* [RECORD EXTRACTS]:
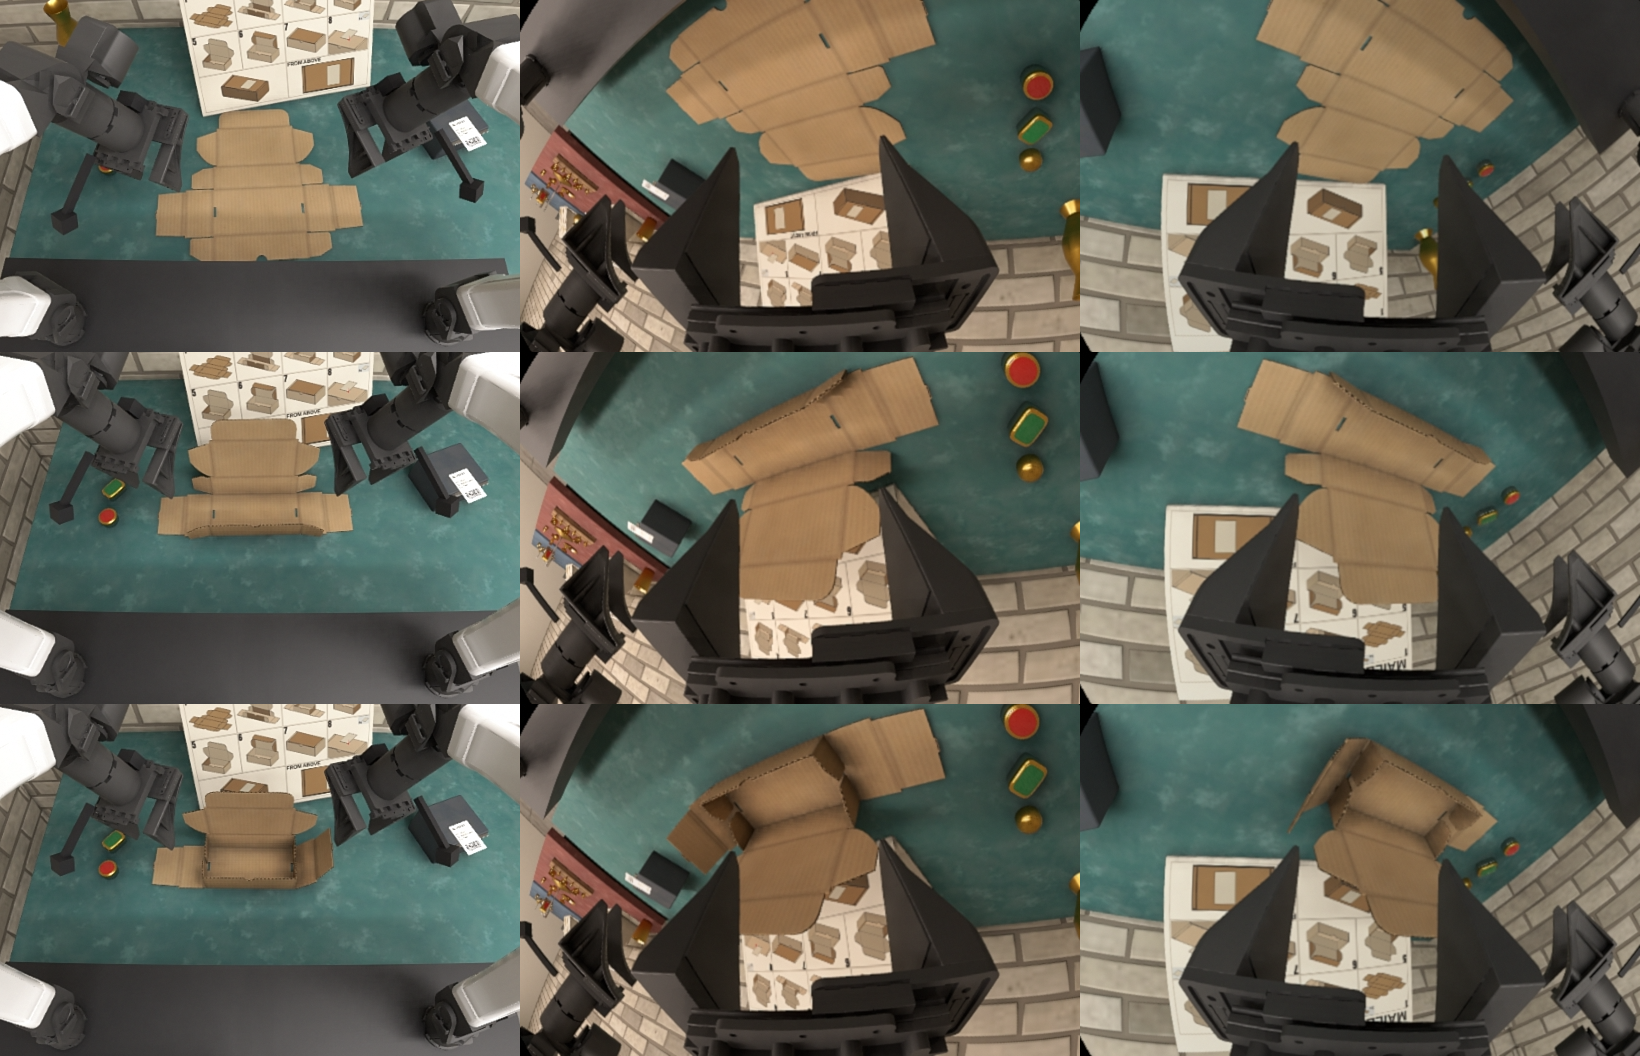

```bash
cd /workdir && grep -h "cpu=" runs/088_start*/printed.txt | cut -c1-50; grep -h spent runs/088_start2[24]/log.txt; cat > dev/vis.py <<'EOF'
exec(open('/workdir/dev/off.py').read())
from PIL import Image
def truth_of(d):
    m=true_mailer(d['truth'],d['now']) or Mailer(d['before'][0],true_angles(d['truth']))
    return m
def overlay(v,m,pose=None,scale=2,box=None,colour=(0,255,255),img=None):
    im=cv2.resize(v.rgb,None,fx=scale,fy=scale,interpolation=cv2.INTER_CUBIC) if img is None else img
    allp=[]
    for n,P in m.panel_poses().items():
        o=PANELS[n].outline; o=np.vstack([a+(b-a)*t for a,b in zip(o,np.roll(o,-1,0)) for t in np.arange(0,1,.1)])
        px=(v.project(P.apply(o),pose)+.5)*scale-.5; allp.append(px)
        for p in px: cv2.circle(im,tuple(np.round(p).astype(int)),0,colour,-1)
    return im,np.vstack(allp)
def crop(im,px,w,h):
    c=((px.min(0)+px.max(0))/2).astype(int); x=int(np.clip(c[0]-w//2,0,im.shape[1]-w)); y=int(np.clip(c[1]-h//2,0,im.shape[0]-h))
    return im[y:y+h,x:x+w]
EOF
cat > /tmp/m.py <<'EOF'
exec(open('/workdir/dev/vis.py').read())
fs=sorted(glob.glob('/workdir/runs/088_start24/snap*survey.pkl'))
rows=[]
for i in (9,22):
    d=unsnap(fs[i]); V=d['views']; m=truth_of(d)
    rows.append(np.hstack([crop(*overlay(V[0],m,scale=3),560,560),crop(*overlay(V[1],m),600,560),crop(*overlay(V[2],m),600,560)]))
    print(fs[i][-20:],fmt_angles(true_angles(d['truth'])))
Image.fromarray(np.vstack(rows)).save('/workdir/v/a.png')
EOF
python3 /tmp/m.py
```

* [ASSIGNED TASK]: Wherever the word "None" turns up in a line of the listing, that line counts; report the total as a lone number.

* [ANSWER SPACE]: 2